When the Oklahoma City Thunder made the premature decision to jettison one of its best three players, the Thunder’s 2012-13 title hopes went with him. The James Harden trade has been argued and analyzed from a number of different directions, but here’s the truth: When OKC sent its beloved beard to the Houston Rockets, it left the Western Conference pretty wide open and made thousands of Miami Heat and Los Angeles Lakers fans incredibly happy.
Just days before the season, the Thunder were discussing contracts with James Harden and when the two parties couldn’t come to an agreement. Harden was unceremoniously shipped to the Houston Rockets with Cole Aldrich, Lazar Hayward and Daequan Cook in exchange for Kevin Martin, Jeremy Lamb and three 2013 draft picks (two first-rounders and one second-rounder). People who argued for the trade accurately pointed out that the Thunder were getting a solid shooter who could score off the bench in Martin and that Lamb is a nice, young prospect. For giving Harden up, the return certainly seemed to be worth it.
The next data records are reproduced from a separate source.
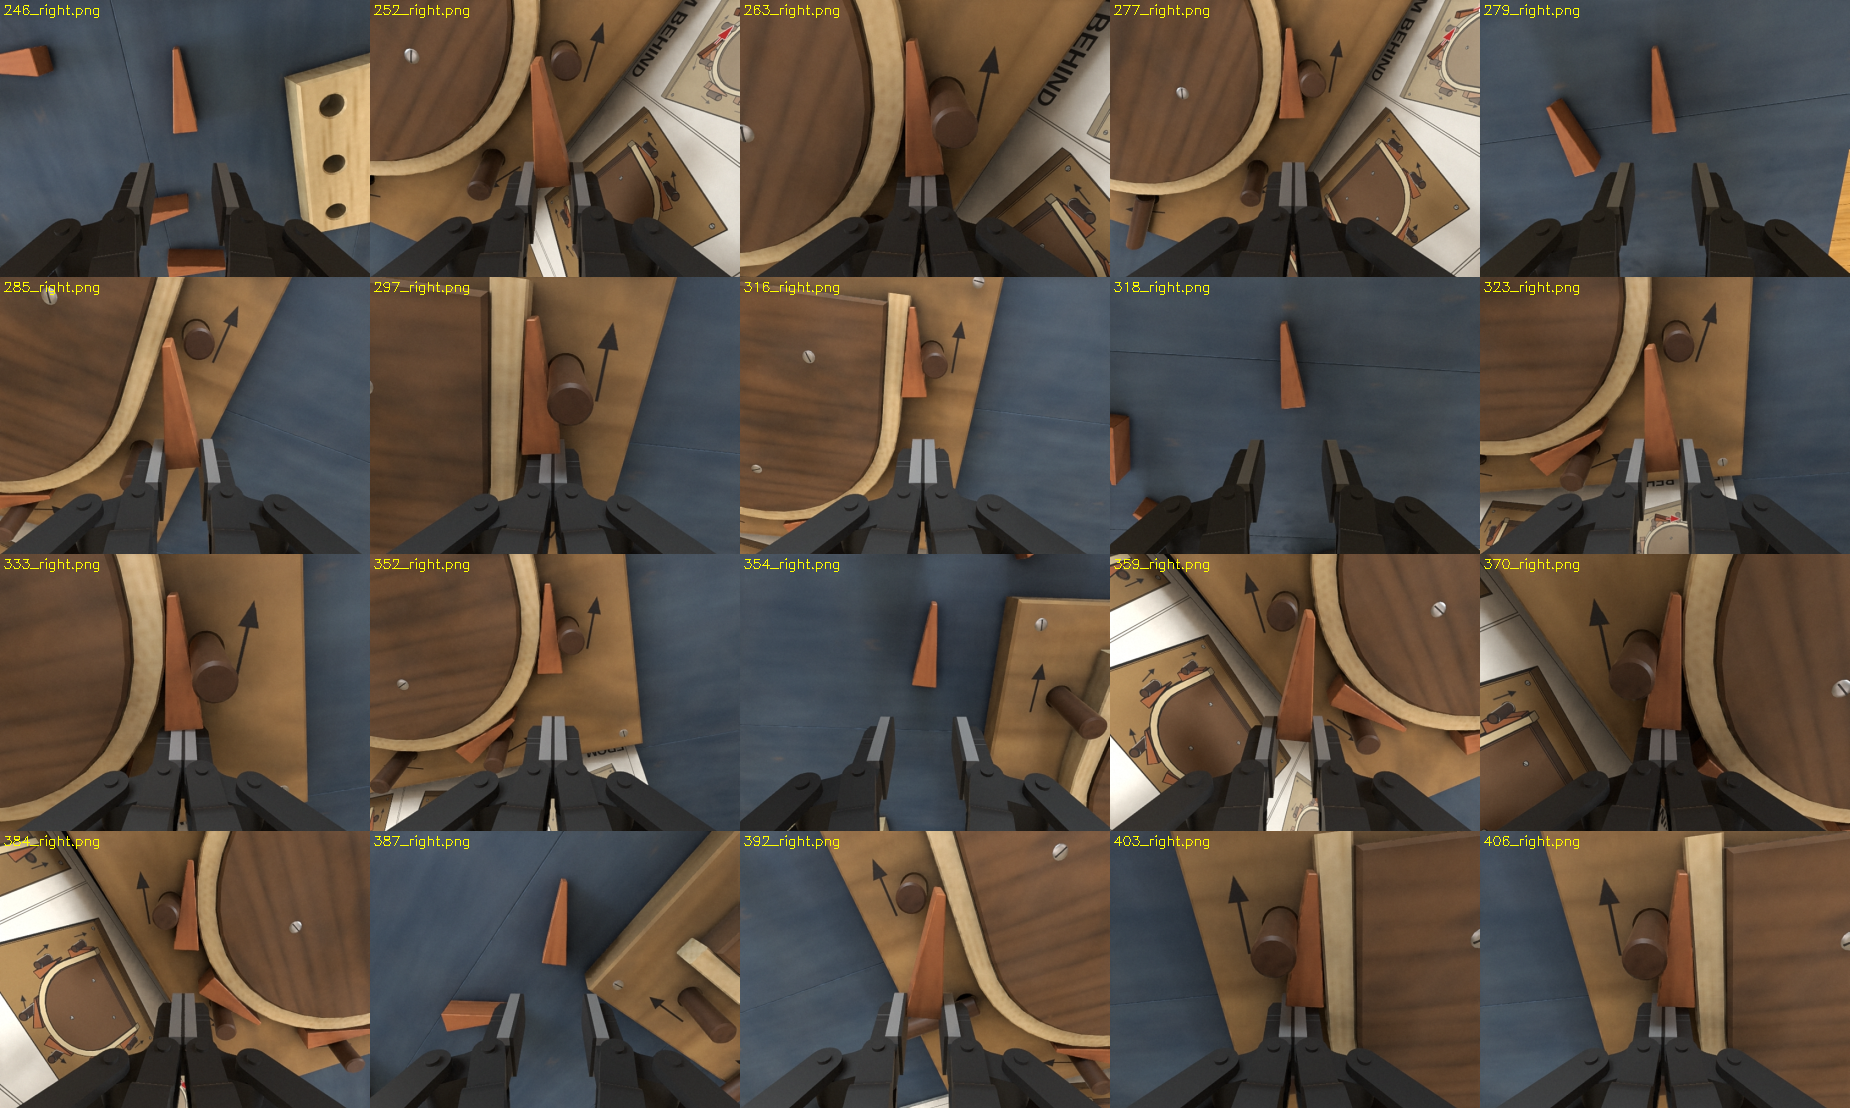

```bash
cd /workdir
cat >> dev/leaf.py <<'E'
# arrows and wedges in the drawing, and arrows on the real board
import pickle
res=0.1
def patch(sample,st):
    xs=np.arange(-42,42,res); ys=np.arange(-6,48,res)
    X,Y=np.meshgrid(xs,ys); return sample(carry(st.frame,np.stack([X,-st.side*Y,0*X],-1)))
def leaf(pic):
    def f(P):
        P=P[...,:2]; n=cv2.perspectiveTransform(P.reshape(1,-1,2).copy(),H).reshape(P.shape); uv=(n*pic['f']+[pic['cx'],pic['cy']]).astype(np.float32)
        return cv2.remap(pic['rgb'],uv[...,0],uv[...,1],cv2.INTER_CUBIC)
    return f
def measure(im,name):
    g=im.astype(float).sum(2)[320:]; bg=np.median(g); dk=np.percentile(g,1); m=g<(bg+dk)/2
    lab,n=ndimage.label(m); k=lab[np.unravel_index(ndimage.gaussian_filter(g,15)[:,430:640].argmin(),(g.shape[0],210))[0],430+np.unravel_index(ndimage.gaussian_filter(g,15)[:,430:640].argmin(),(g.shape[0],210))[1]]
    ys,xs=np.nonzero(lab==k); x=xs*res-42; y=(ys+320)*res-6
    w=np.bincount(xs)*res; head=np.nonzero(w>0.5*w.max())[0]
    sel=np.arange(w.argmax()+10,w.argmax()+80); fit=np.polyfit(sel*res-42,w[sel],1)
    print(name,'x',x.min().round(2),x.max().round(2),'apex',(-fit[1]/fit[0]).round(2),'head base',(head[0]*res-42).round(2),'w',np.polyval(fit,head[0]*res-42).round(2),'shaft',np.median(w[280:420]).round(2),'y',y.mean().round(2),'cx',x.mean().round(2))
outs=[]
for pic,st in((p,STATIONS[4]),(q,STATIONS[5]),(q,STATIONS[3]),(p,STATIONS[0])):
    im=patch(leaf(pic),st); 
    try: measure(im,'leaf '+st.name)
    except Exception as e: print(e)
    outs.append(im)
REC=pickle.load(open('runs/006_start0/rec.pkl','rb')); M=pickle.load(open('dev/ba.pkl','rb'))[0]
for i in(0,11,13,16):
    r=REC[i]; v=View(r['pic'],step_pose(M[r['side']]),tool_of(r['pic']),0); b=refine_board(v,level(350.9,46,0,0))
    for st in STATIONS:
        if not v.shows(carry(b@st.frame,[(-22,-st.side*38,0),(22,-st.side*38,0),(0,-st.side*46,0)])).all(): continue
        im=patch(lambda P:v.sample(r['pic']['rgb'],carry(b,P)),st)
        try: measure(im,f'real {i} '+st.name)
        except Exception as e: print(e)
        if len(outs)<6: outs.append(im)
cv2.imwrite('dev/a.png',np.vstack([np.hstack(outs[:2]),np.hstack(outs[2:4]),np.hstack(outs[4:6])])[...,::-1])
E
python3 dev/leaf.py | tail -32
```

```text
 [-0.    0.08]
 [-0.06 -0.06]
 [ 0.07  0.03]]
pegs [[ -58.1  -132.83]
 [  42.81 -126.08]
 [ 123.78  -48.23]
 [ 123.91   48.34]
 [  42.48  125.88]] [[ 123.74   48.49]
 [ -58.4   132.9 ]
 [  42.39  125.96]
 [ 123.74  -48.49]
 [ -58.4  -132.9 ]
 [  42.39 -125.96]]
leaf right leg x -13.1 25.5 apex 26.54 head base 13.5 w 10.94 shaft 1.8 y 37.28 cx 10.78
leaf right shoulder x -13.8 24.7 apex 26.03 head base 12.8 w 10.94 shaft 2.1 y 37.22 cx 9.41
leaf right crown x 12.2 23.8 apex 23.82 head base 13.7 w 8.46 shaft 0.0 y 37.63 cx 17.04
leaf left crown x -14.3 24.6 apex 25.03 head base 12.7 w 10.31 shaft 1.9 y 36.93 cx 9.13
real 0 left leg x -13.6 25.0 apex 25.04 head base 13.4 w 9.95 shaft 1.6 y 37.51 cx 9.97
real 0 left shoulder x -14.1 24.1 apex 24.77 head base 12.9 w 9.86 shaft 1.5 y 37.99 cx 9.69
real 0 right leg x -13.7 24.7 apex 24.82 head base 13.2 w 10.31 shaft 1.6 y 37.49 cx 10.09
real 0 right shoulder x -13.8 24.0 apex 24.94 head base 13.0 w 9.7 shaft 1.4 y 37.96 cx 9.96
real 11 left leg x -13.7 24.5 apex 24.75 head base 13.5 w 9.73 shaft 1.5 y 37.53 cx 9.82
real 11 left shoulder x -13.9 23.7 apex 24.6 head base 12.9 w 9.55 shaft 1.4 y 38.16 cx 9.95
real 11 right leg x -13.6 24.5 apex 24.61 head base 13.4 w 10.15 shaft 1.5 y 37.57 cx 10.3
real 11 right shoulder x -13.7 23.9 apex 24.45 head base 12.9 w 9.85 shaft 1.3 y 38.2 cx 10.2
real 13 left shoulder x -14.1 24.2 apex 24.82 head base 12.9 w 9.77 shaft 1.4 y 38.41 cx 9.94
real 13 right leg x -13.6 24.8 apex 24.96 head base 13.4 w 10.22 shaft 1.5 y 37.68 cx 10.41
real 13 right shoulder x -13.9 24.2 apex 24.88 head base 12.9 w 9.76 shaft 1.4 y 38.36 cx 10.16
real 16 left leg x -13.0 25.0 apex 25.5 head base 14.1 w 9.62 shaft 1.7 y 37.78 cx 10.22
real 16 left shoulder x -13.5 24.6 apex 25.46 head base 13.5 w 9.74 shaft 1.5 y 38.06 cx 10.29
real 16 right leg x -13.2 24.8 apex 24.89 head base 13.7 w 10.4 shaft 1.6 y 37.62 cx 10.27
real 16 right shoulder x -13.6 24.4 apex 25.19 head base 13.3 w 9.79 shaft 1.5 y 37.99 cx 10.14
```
In spite of trading the Sixth Man of the Year, the Thunder still locked up the No. 1 seed in the West and seemed like they could contend after Kevin Durant‘s best statistical season in his career. But then in Game 2 of the opening round, Russell Westbrook went down with a knee injury and the rest was history. Durant was enough to carry Oklahoma City to a first-round victory against the young Rockets (led by the very player they needed), but even he wasn’t good enough to get past a superior Memphis Grizzlies team. Serge Ibaka never stepped up his scoring as the team’s second option, despite the fact that the Thunder basically picked him over Harden by giving him big money. Kevin Martin couldn’t step up as a ball handler who could open up defenses and, like Ibaka, couldn’t score enough to help out his team, averaging just 14.4 points per game in the series on 41 percent shooting. Without Westbrook, Kevin Durant was on an island without anyone who could attack the basket. You know, kind of like how Harden did against the Mavericks, Lakers and Spurs last year:
I’m not going to say the Westbrook injury is the biggest reason the James Harden trade was a disaster, because there was no way of knowing that Westbrook would play two games and miss the rest of the playoffs. The guy had never missed a game in his NBA career, after all. Obviously you don’t make trade decisions based on the possibility of your stars getting injured, but the fact remains: The Oklahoma City Thunder screwed this up.
Why? Well, let’s see what else they gave up. Their chance of winning the 2012-13 title is the obvious one. On a surface level, they gave up a guy who averaged 25.9 points, 5.8 assists, 4.9 rebounds and 1.8 steals per game. Just in case you didn’t notice right away, those are superstar numbers more than worthy of the max money the Thunder wouldn’t dish out. Ibaka’s “max money numbers” this year: 13.2 points, 7.7 rebounds and 3.0 blocks per game. Those numbers aren’t shabby, but they don’t compare to Harden’s stat line. But most important of all is his ability to get to the basket and the free-throw line, which was absolutely huge down the stretch of playoff games when Durant and Westbrook would get a little too jump-shot happy. There really are no words for trading a guy loved by fans for his infamous trademark beard who has an immediately noticeable impact every time he steps on the court.
I agree that the Thunder got a pretty decent return for Harden, but that argument is not a justifiable defense for getting rid of a top-three shooting guard who exposed other team’s reserves as the Sixth Man of the Year. His emergence as a superstar proves that he was worth the max money and it’s despicable that an organization raking in millions of dollars every year couldn’t pay Harden and show dedication toward winning a championship some day. The most ludicrous part is that Harden’s contract still had a year on it. What that means is that the decision to ship him off when they were unable to work out a new deal was entirely premature by a full calendar year.
But here’s the real kicker: Unless Dwyane Wade‘s body continues to fail him, LeBron James decides to leave Miami in 2014 or the NBA discovers Chris Bosh is a dinosaur and forbids him from playing, the Heat will be championship favorites in the league for years to come. Durant got his first taste of how hard it is to carry a team with little to no help, but even with a healthy Westbrook, the Thunder cannot beat Miami the way the teams are currently made up. They could’ve had another season to bond with their big three Durant-Westbrook-Harden combo, an improving Ibaka and a burning hunger for revenge. I’m not saying Durant and Westbrook will never make the leap, because they very well could if LeBron leaves Miami next summer. But as Bill Simmons wrote, the shot of Oklahoma City’s big three standing arm-in-arm watching the clock run out on their NBA Finals hopes may be the only lasting image we have of a team that could’ve contended for a title for years to come. And when you have a shot at a title or a dynasty-in-the-making, you don’t trade part of it away.